Fast Coexist reports on the Edible Insect Desktop Hive, a kitchen gadget designed to raise mealworms (beetle larva), a food that has the protein content of beef without the environmental footprint. The hive can grow between 200 and 500 grams of mealworms a week, enough to replace traditional meat in four or five dishes.

The hive comes with a starter kit of "microlivestock," and controls the climate inside so the bugs have the right amount of fresh air and the right temperature to thrive. If you push a button, the mealworms pop out in a harvest drawer that chills them. You're supposed to pop them in the freezer, then fry them up or mix them into soup, smoothies, or bug-filled burgers. "Insects give us the opportunity to grow on small spaces, with few resources," says designer Katharina Unger, founder of Livin Farms, the company making the new home farming gadget. "A pig cannot easily be raised on your balcony, insects can. With their benefits, insects are one part of the solution to make currently inefficient industrial-scale production of meat obsolete."
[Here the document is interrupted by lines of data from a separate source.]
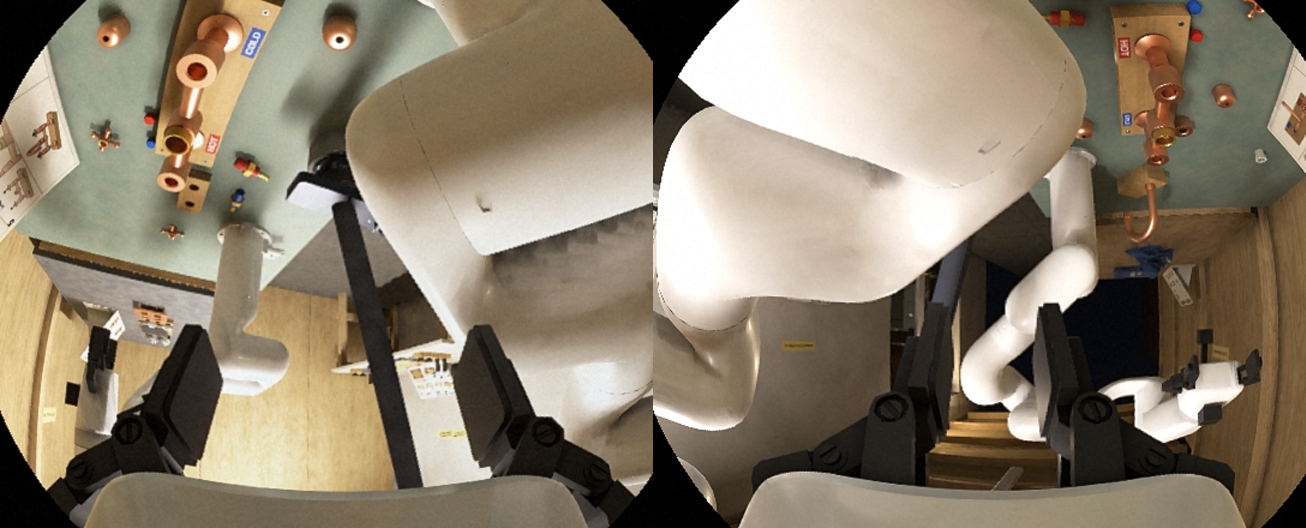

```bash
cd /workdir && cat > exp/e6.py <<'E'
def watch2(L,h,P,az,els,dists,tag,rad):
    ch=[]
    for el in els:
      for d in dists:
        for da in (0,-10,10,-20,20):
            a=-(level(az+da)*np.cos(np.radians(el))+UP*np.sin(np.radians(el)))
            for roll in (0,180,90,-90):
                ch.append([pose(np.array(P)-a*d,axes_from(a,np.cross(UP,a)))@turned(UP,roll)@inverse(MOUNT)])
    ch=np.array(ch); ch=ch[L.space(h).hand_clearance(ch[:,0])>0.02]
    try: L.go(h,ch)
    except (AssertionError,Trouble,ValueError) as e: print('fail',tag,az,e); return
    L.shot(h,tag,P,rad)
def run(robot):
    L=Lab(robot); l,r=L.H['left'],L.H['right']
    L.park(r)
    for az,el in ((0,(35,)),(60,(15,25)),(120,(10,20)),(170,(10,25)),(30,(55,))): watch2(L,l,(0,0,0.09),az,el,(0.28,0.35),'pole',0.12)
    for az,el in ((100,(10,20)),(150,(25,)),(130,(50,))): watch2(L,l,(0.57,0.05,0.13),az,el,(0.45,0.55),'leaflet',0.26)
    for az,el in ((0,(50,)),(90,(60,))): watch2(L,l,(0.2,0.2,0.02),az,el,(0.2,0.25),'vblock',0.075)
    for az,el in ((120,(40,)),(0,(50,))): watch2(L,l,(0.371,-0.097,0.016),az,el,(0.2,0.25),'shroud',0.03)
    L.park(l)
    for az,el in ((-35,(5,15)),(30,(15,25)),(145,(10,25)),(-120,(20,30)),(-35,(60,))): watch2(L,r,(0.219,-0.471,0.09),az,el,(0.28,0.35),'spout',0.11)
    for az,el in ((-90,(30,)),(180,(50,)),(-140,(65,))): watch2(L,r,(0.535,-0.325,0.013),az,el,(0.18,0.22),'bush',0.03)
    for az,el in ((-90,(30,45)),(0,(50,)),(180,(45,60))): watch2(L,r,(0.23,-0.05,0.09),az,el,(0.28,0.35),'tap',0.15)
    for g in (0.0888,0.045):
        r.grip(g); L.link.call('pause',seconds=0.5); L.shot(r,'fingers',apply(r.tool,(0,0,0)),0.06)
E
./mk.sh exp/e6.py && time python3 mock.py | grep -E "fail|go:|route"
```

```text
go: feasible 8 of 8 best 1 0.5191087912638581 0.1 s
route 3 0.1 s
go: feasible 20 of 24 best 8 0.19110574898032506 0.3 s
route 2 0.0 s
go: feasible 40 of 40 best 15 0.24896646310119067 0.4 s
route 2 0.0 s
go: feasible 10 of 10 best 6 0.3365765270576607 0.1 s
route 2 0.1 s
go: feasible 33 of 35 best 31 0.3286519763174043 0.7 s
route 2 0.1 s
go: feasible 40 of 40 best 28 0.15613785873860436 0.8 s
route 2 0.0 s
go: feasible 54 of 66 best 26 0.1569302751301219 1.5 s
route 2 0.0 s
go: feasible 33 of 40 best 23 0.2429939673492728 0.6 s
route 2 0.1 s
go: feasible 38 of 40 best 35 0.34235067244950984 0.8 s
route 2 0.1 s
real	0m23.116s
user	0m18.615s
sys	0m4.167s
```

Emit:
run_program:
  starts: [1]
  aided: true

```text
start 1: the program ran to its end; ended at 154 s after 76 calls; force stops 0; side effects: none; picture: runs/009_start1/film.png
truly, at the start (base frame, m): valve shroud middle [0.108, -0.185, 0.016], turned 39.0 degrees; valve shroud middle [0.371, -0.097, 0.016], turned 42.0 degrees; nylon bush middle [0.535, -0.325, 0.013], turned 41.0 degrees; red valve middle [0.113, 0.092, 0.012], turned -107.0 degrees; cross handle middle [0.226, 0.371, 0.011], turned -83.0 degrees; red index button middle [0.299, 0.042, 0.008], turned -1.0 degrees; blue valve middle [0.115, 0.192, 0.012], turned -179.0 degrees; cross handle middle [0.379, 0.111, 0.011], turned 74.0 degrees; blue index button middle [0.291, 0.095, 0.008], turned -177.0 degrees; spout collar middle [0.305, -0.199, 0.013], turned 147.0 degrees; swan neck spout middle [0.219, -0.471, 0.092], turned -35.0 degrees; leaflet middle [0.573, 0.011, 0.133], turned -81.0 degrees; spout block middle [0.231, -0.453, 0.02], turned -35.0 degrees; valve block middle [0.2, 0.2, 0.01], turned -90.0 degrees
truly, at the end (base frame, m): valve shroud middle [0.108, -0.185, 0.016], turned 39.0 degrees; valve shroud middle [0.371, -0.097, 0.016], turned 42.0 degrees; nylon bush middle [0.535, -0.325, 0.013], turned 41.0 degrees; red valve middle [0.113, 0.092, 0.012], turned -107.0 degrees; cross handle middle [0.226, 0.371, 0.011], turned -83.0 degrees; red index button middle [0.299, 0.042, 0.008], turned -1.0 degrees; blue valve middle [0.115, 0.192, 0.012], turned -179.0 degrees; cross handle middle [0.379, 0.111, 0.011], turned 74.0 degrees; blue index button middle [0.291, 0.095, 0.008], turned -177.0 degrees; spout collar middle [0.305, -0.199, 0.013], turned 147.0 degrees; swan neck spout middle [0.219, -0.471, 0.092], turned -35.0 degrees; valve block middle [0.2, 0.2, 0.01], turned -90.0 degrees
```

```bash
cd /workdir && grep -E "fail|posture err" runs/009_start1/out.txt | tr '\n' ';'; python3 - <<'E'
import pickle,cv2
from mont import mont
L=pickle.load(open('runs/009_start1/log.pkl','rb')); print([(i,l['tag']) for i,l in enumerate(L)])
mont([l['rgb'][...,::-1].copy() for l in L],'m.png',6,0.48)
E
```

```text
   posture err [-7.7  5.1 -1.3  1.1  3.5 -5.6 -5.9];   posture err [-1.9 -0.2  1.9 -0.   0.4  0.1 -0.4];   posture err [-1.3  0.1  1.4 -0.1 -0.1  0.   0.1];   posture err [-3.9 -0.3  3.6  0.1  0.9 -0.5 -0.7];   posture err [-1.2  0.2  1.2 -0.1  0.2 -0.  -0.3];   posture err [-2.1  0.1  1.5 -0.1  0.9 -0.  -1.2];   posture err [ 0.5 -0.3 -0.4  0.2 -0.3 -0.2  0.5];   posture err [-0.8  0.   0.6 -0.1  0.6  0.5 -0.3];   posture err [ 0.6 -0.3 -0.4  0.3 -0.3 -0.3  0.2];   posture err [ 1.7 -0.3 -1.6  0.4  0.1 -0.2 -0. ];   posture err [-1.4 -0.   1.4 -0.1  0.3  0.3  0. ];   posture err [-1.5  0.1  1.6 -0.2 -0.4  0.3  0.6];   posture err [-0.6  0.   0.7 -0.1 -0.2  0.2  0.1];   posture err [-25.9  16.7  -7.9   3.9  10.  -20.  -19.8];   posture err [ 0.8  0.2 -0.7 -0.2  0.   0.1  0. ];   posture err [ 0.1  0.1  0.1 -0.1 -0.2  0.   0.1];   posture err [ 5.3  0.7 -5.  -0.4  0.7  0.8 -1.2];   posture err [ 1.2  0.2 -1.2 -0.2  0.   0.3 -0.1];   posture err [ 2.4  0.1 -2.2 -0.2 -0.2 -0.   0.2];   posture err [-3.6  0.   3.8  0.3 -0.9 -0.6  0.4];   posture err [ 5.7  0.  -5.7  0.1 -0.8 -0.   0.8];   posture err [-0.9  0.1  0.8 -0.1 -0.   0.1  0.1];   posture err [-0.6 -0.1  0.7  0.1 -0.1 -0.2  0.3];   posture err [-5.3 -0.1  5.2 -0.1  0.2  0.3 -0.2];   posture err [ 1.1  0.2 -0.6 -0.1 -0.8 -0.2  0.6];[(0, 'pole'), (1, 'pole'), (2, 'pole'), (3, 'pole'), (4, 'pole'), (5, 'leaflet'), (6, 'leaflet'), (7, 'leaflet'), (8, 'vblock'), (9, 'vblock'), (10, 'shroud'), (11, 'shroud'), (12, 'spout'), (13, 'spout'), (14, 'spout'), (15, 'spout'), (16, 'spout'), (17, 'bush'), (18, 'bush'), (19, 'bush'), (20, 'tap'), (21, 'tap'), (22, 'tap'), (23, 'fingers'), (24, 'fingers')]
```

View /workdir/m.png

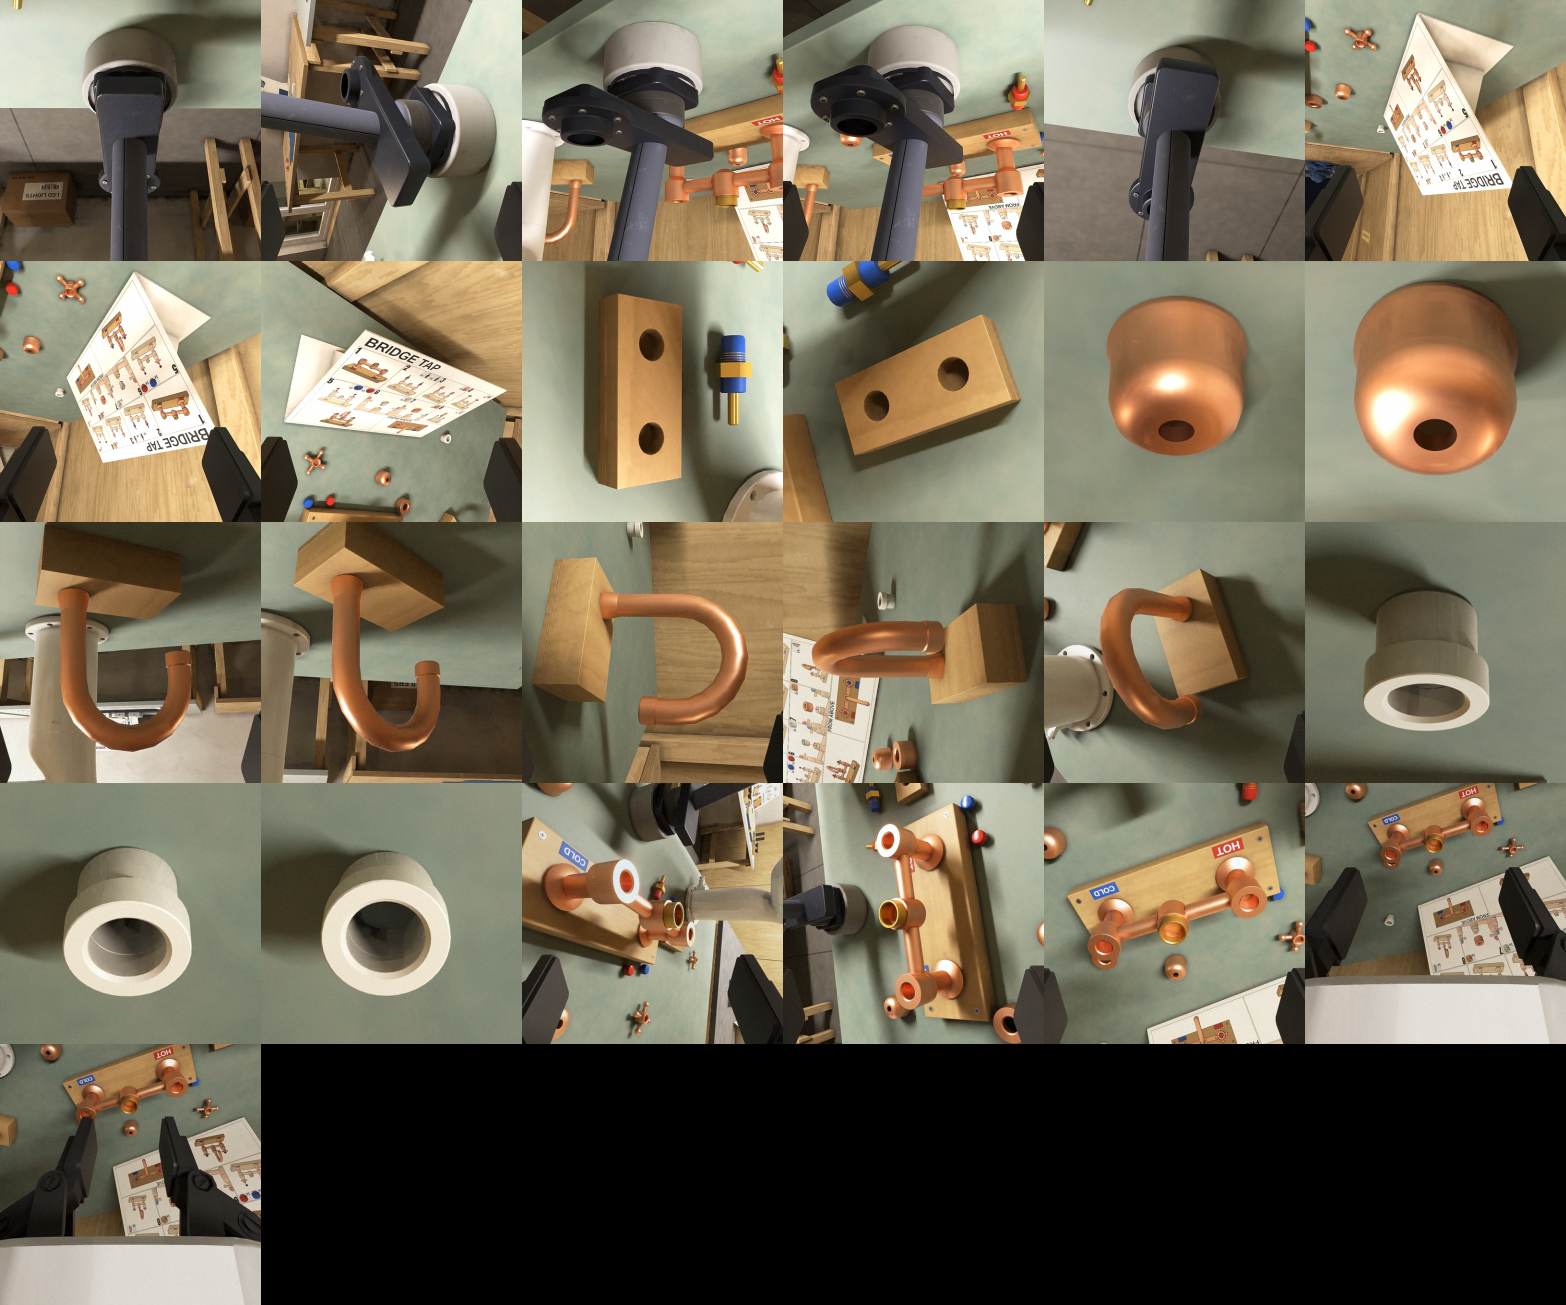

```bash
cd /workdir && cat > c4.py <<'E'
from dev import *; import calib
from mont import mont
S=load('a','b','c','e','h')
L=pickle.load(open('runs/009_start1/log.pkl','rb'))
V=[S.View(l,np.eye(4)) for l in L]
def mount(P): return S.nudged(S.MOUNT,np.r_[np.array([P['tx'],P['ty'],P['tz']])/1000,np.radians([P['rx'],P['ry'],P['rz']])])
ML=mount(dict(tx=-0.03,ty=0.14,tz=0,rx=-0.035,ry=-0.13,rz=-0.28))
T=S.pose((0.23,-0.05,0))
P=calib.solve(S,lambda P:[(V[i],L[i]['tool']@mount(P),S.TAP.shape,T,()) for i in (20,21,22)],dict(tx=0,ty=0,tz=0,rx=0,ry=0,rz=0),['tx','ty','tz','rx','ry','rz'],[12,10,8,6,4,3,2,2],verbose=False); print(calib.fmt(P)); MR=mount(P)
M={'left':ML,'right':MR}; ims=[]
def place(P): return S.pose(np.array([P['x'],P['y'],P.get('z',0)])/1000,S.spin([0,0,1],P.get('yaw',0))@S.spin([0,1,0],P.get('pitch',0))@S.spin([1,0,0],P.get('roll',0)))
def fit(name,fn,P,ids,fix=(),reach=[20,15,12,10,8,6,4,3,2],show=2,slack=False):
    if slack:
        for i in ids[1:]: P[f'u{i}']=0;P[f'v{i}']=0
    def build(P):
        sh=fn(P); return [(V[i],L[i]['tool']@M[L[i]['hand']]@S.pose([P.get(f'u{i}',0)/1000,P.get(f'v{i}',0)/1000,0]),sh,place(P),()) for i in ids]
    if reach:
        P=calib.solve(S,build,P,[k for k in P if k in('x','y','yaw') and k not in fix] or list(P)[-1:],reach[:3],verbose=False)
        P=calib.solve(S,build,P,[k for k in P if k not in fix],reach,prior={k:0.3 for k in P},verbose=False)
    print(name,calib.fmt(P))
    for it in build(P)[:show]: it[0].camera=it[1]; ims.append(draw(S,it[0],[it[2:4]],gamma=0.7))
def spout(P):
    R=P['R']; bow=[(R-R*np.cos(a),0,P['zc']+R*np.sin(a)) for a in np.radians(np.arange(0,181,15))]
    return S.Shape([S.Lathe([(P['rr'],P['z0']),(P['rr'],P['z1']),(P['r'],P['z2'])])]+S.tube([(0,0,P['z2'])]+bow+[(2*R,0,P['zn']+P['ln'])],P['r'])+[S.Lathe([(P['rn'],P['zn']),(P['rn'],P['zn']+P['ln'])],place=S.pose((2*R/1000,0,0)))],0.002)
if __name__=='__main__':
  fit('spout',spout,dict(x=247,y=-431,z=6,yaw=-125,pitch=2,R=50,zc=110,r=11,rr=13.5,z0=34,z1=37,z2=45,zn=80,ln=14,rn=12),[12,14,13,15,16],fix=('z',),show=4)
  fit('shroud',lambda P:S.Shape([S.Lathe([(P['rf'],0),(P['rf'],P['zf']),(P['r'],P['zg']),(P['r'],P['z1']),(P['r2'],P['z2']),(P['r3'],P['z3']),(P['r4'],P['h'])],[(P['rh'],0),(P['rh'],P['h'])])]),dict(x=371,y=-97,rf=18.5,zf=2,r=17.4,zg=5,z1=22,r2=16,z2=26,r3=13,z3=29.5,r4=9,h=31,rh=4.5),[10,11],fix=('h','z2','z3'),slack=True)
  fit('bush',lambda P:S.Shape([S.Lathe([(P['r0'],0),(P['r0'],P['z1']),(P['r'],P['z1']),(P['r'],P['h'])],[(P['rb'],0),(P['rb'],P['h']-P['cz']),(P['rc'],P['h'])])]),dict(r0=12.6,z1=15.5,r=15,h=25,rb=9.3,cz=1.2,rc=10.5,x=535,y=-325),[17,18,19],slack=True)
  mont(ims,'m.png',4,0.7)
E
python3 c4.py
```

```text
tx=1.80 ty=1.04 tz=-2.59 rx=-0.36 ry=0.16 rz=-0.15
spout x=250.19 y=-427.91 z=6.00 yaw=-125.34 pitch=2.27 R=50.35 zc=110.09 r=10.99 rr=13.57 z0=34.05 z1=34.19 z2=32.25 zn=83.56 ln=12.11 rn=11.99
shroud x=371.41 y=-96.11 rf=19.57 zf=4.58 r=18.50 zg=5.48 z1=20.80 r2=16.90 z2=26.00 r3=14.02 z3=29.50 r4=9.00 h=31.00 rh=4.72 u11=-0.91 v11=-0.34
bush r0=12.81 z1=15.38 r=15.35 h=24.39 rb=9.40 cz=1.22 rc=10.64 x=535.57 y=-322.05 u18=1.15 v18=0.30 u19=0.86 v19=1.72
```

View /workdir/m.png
Of course, that assumes people will be willing to eat them. Unger thinks bugs just need a little rebranding to succeed, and points out that other foods have overcome bad reputations in the past. "Even the potato, that is now a staple food, was once considered ugly and was given to pigs," says Unger adding that sushi, raw fish, and tofu were once considered obscure products. "Food is about perception and cultural associations. Within only a short time and the right measures, it can be rebranded. . . . Growing insects in our hive at home is our first measure to make insects a healthy and sustainable food for everyone."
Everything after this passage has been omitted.